A review of the record reveals no error by the chancellor of the circuit court in his findings of fact. The provision of the ante-nuptial agreement, which provided "* * * however, in any event, such sum shall be paid not later than six (6) months after the death of the party of the First Part * * *" was a condition precedent to any obligation on the part of the widow to comply with the obligation of her agreement contained in said ante-nuptial contract.

The condition precedent has been defined as one which calls for the performance of some act, or the happening of some event after a contract is entered into, upon the performance or happening of which its obligation to perform is made to depend. 7 Fla.Jur., Contracts, § 104, page 172.

"It is an elementary rule that there must be at least a substantial performance of conditions precedent in order to authorize a recovery as for performance of a contract. In no case can repudiation of the contract by one party be held equivalent to performance, or a legal excuse for non-performance, by the other party, of conditions precedent, so as to authorize recovery as for performance of such conditions precedent." 7 Fla.Jur., Contracts, § 130, page 197.
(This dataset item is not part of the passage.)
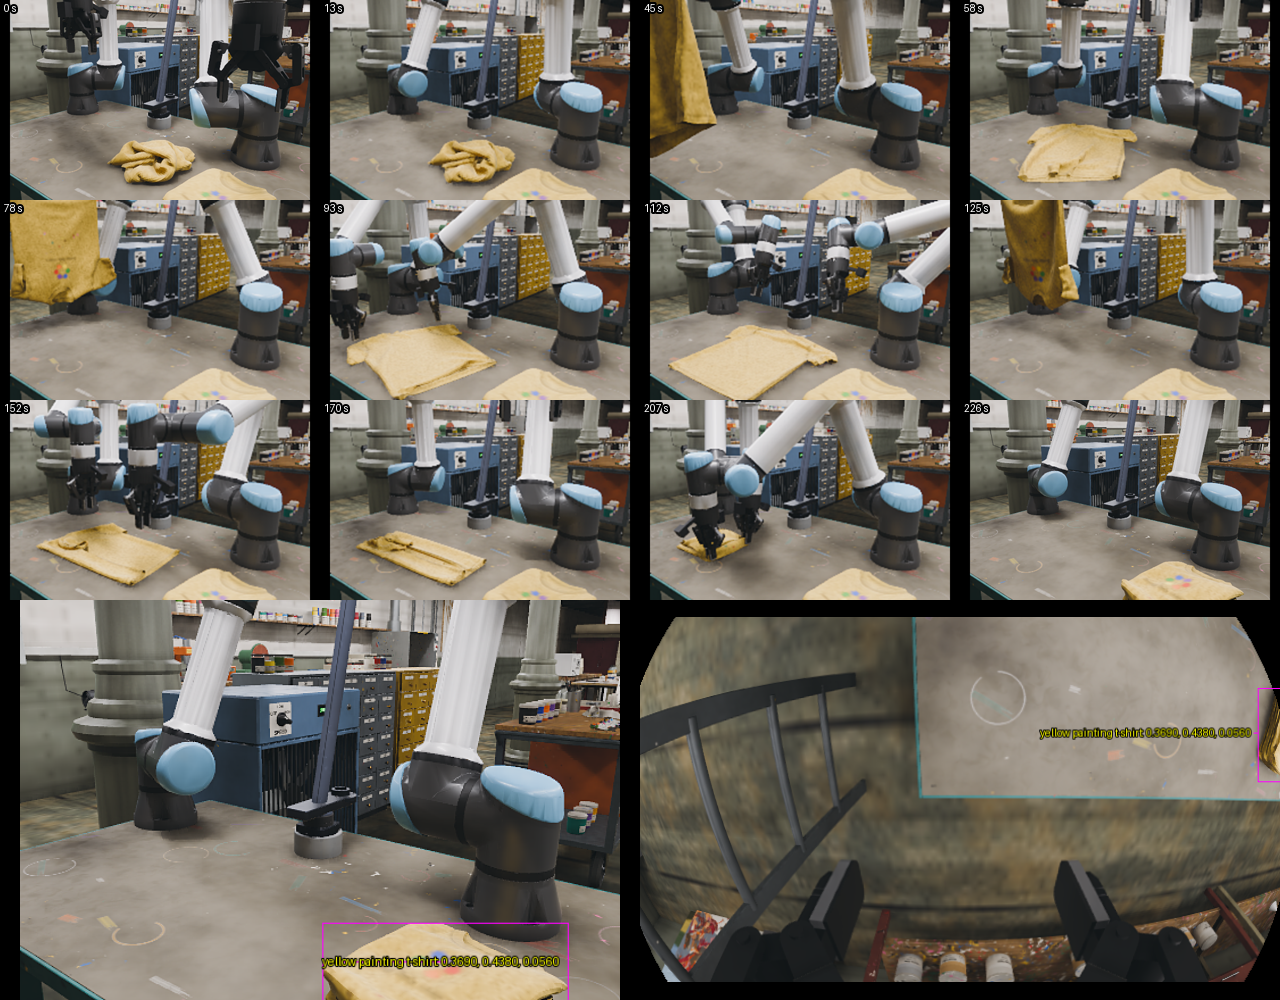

This court finds that the letter written by appellants to the Widow Rothman was not a substantial compliance (if it could be considered in compliance whatsoever) of the condition precedent for the payment of the $5,000 within not less than six months as required by the ante-nuptial contract.

Accordingly, the summary final decree in favor of the appellees is affirmed.

Affirmed.

PEARSON, Acting Chief Judge, and CARROLL, CHAS., J., concur.